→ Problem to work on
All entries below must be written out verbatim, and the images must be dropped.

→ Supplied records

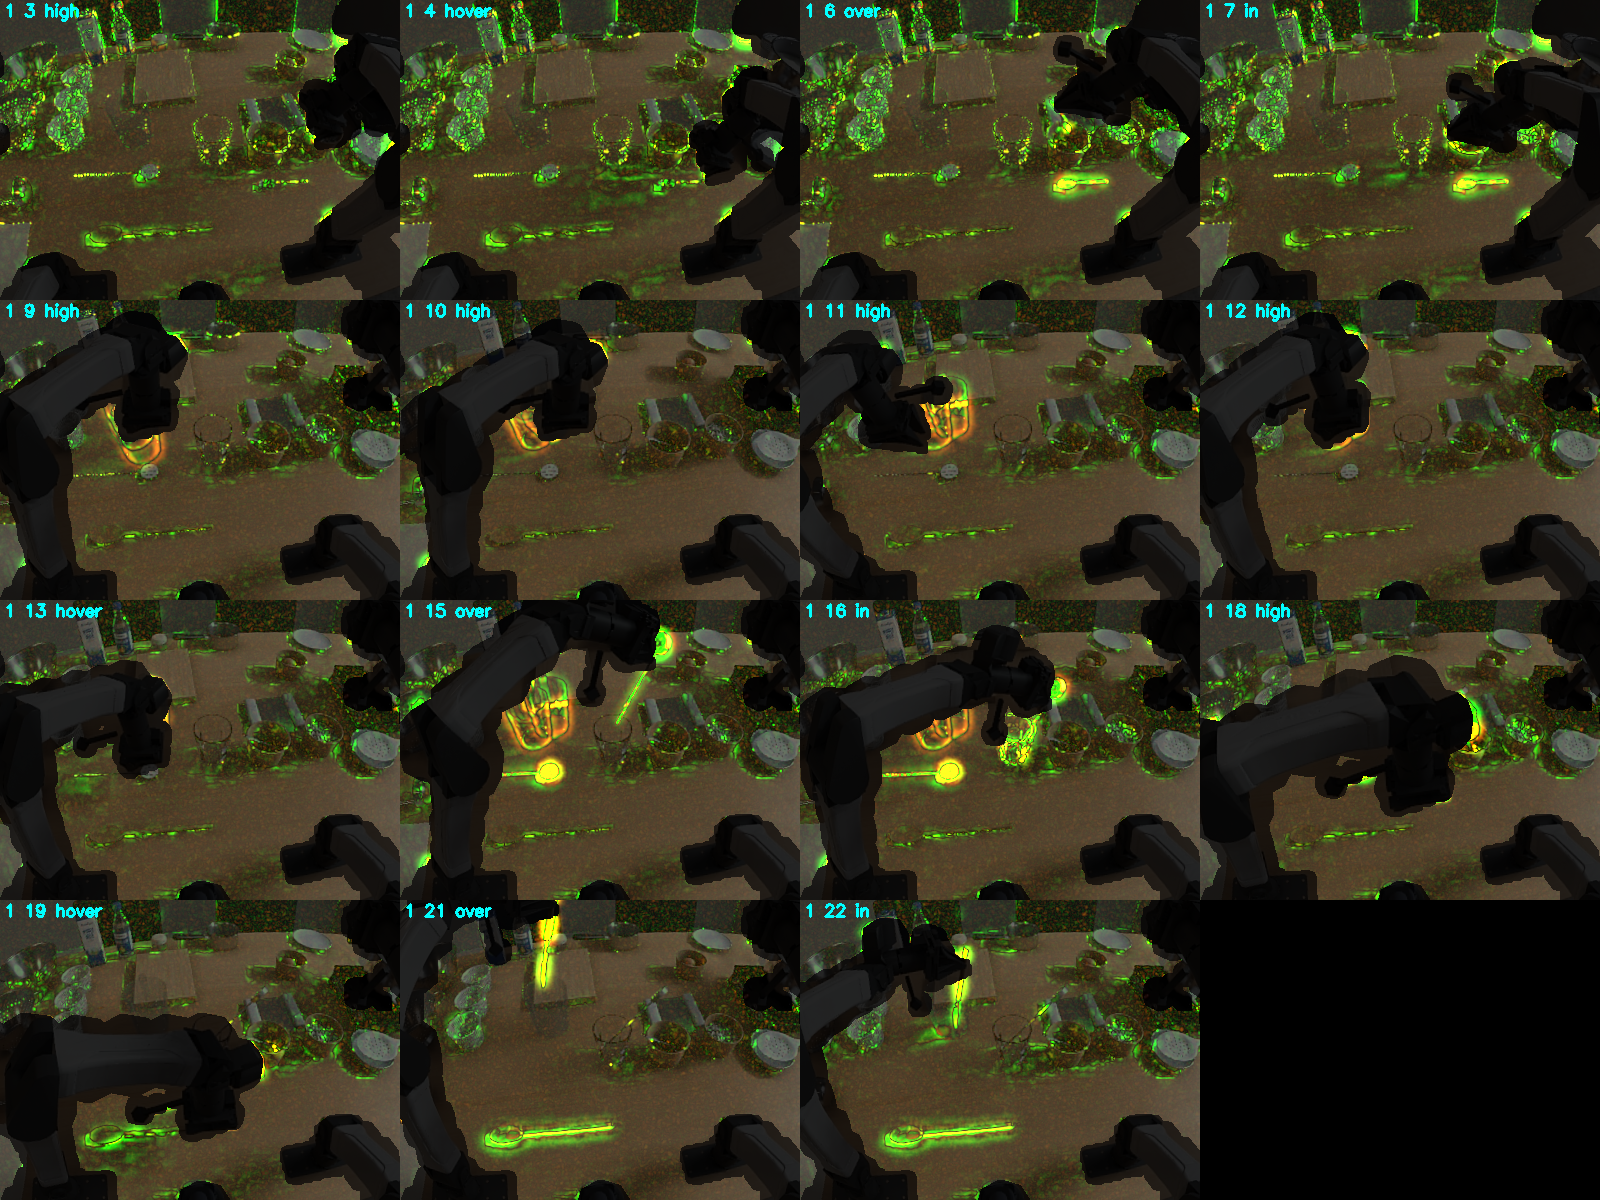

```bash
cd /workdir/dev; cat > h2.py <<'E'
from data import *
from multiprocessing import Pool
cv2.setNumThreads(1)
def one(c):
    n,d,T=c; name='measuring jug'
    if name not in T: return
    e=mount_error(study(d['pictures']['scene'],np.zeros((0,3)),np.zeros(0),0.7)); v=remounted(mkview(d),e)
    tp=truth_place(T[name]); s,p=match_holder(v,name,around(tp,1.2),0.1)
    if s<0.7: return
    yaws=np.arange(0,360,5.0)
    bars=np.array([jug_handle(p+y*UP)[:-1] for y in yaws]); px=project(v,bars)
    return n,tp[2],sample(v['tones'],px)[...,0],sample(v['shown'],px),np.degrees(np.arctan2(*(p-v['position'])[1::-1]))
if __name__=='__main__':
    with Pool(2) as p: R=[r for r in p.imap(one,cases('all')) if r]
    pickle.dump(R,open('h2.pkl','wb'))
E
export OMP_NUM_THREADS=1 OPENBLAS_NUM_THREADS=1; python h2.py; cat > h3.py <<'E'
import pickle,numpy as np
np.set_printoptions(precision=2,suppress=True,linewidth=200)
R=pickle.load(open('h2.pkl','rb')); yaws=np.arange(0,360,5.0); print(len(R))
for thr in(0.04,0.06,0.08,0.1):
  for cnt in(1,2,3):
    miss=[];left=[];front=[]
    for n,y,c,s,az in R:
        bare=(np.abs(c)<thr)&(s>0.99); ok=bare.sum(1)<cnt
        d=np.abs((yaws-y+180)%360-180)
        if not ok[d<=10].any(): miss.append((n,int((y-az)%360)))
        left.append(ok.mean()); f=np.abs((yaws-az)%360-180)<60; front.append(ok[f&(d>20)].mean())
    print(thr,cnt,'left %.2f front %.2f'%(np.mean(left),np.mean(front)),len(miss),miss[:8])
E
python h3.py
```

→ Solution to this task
```bash
cd /workdir/dev; cat > h2.py <<'E'
from data import *
from multiprocessing import Pool
cv2.setNumThreads(1)
def one(c):
    n,d,T=c; name='measuring jug'
    if name not in T: return
    e=mount_error(study(d['pictures']['scene'],np.zeros((0,3)),np.zeros(0),0.7)); v=remounted(mkview(d),e)
    tp=truth_place(T[name]); s,p=match_holder(v,name,around(tp,1.2),0.1)
    if s<0.7: return
    yaws=np.arange(0,360,5.0)
    bars=np.array([jug_handle(p+y*UP)[:-1] for y in yaws]); px=project(v,bars)
    return n,tp[2],sample(v['tones'],px)[...,0],sample(v['shown'],px),np.degrees(np.arctan2(*(p-v['position'])[1::-1]))
if __name__=='__main__':
    with Pool(2) as p: R=[r for r in p.imap(one,cases('all')) if r]
    pickle.dump(R,open('h2.pkl','wb'))
E
export OMP_NUM_THREADS=1 OPENBLAS_NUM_THREADS=1; python h2.py; cat > h3.py <<'E'
import pickle,numpy as np
np.set_printoptions(precision=2,suppress=True,linewidth=200)
R=pickle.load(open('h2.pkl','rb')); yaws=np.arange(0,360,5.0); print(len(R))
for thr in(0.04,0.06,0.08,0.1):
  for cnt in(1,2,3):
    miss=[];left=[];front=[]
    for n,y,c,s,az in R:
        bare=(np.abs(c)<thr)&(s>0.99); ok=bare.sum(1)<cnt
        d=np.abs((yaws-y+180)%360-180)
        if not ok[d<=10].any(): miss.append((n,int((y-az)%360)))
        left.append(ok.mean()); f=np.abs((yaws-az)%360-180)<60; front.append(ok[f&(d>20)].mean())
    print(thr,cnt,'left %.2f front %.2f'%(np.mean(left),np.mean(front)),len(miss),miss[:8])
E
python h3.py
```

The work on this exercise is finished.